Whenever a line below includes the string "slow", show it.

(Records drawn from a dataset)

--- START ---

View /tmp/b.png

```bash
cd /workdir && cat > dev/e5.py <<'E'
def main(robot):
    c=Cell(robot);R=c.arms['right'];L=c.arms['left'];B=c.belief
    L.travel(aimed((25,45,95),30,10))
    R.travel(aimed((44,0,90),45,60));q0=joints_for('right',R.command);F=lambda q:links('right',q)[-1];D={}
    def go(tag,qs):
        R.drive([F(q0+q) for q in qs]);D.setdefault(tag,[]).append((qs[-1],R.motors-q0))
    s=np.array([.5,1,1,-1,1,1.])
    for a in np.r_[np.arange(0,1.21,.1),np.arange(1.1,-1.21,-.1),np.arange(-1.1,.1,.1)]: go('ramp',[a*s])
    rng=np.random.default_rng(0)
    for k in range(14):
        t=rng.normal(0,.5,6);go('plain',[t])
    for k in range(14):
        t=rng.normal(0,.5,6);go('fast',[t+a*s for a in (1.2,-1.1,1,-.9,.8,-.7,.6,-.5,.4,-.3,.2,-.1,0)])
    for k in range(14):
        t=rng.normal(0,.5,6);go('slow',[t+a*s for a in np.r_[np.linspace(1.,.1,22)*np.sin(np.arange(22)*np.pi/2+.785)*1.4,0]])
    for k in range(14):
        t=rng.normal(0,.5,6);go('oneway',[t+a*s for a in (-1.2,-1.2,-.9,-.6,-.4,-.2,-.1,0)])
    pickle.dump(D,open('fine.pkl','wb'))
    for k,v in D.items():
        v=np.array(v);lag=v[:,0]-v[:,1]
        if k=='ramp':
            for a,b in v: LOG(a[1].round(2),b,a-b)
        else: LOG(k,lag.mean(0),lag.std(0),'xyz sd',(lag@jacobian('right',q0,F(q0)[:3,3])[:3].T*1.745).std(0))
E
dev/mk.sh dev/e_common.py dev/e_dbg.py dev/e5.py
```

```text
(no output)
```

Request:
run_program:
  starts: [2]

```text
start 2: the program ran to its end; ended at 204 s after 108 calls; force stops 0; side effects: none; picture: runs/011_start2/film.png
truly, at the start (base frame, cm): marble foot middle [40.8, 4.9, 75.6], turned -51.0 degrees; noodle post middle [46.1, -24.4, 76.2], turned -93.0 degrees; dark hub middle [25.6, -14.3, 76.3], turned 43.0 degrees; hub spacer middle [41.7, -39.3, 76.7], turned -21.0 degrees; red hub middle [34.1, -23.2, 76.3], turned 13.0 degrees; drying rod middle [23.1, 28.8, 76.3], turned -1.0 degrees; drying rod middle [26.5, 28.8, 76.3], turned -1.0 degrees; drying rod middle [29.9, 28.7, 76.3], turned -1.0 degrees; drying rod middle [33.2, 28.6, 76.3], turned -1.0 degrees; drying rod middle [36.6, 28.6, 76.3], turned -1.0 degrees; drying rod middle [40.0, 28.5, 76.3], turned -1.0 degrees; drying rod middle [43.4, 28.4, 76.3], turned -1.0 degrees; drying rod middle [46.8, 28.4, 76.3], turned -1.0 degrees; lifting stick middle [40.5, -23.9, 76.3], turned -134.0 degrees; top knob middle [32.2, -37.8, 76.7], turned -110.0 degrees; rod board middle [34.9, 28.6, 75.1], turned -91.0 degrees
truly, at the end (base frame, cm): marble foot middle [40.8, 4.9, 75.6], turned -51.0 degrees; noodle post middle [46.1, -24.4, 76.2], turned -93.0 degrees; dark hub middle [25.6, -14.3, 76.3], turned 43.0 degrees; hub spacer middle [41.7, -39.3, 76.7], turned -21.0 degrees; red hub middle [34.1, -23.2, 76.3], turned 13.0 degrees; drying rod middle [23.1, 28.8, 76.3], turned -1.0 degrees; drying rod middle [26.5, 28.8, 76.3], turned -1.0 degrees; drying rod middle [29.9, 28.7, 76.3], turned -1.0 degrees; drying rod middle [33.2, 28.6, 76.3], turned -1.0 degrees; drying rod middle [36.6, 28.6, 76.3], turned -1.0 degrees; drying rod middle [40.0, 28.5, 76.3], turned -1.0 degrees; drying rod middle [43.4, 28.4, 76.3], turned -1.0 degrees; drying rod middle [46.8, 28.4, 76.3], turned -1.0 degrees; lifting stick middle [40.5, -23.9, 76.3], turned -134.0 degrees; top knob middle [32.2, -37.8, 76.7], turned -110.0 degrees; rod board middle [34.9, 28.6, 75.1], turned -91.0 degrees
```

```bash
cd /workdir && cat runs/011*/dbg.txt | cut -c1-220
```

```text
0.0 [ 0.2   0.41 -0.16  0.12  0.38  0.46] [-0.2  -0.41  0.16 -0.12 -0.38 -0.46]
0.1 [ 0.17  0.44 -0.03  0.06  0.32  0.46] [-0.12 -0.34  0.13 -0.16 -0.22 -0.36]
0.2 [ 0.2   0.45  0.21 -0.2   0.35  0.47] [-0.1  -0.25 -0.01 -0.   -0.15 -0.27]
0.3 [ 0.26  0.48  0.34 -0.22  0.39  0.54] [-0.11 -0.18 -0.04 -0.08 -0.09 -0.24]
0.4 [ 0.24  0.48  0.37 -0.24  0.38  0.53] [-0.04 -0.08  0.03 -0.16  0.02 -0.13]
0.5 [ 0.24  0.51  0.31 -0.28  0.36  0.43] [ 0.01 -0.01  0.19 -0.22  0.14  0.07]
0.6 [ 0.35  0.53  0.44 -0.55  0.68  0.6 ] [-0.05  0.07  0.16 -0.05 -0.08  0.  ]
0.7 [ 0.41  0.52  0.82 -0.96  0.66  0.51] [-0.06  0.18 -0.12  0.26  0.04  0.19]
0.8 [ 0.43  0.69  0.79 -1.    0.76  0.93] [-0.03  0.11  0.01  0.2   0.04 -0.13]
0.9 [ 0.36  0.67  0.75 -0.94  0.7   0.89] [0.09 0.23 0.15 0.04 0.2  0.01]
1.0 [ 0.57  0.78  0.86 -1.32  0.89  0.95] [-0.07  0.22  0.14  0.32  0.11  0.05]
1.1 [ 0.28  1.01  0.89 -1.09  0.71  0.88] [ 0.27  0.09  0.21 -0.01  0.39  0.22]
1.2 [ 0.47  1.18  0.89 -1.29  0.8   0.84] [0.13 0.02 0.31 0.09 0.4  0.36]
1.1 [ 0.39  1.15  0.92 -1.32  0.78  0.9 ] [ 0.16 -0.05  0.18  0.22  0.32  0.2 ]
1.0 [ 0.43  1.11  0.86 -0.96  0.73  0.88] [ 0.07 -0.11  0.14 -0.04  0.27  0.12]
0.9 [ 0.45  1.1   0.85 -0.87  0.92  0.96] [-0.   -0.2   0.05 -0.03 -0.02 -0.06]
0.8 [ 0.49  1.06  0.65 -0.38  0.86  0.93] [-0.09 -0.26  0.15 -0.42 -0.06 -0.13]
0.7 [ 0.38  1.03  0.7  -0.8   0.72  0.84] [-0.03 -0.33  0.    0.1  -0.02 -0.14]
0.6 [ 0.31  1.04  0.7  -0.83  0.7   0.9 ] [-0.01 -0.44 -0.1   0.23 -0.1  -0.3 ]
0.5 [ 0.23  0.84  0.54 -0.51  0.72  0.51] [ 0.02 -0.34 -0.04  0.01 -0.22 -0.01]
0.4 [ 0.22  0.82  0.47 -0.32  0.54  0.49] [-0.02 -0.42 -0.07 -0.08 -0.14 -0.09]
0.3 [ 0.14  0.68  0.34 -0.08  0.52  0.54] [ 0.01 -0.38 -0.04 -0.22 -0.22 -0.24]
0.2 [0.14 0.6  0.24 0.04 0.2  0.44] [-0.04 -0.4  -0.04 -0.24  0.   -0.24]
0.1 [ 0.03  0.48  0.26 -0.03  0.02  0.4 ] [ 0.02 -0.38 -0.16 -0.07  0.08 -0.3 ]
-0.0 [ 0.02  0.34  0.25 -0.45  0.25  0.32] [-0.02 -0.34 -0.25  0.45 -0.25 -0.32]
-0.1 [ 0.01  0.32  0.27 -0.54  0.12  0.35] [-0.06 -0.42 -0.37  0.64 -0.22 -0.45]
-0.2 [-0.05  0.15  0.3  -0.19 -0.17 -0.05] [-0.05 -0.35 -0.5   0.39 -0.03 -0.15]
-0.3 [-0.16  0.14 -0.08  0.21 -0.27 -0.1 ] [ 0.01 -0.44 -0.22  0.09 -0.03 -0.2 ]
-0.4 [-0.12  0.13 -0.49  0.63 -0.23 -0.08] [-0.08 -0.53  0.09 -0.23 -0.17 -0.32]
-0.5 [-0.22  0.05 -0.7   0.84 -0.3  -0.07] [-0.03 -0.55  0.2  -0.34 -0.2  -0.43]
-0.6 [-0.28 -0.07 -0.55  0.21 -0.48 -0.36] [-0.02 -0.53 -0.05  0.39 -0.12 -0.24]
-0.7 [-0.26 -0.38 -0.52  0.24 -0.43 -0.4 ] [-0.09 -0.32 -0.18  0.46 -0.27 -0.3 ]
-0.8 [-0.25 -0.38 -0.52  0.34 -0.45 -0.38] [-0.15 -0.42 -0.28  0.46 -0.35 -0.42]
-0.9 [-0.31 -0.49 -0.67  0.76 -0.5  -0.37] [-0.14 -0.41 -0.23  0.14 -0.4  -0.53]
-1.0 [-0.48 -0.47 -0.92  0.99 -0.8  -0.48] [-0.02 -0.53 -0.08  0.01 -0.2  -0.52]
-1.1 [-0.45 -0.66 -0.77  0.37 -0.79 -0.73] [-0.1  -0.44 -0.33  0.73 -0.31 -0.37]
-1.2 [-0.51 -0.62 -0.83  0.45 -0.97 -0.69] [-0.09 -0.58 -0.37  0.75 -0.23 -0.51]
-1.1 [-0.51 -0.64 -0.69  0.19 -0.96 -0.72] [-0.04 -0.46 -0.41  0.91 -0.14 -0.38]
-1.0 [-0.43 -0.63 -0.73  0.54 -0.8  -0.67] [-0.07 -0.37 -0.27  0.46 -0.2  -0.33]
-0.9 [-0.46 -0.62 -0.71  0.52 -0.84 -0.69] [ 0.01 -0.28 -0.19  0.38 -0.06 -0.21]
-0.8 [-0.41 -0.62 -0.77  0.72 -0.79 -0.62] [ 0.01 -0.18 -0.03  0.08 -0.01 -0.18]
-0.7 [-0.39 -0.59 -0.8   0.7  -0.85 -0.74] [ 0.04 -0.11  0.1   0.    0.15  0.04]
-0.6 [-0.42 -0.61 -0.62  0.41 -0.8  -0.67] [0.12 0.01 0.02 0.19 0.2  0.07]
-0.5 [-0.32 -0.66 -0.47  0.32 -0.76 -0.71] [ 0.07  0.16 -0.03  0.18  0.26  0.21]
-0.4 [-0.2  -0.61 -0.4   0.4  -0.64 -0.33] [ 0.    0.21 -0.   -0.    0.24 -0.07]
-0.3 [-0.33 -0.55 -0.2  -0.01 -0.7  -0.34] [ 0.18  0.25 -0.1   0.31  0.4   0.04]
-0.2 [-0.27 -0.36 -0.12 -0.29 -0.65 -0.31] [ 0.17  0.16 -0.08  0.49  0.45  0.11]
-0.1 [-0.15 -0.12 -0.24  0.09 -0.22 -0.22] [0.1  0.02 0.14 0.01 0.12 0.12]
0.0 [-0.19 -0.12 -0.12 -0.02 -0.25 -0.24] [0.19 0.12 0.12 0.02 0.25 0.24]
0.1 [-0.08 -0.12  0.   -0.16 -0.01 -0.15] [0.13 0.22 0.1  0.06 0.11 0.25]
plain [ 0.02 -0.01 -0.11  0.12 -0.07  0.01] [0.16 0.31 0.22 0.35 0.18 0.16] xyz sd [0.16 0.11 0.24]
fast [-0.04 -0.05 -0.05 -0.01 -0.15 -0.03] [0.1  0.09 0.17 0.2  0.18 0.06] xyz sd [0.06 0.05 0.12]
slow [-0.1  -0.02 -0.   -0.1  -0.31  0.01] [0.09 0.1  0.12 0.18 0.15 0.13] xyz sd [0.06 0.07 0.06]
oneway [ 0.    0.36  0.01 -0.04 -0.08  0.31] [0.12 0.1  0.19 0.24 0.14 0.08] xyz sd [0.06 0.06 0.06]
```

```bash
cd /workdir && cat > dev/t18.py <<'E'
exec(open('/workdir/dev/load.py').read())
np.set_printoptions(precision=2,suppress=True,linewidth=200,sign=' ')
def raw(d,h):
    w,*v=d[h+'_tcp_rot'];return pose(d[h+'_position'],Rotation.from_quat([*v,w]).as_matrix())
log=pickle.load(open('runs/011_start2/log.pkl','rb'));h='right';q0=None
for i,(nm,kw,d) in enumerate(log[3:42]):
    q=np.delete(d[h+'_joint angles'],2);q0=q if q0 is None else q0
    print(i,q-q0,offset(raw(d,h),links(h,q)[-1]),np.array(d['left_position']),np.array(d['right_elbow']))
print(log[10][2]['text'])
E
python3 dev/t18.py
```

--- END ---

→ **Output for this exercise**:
        t=rng.normal(0,.5,6);go('slow',[t+a*s for a in np.r_[np.linspace(1.,.1,22)*np.sin(np.arange(22)*np.pi/2+.785)*1.4,0]])
slow [-0.1  -0.02 -0.   -0.1  -0.31  0.01] [0.09 0.1  0.12 0.18 0.15 0.13] xyz sd [0.06 0.07 0.06]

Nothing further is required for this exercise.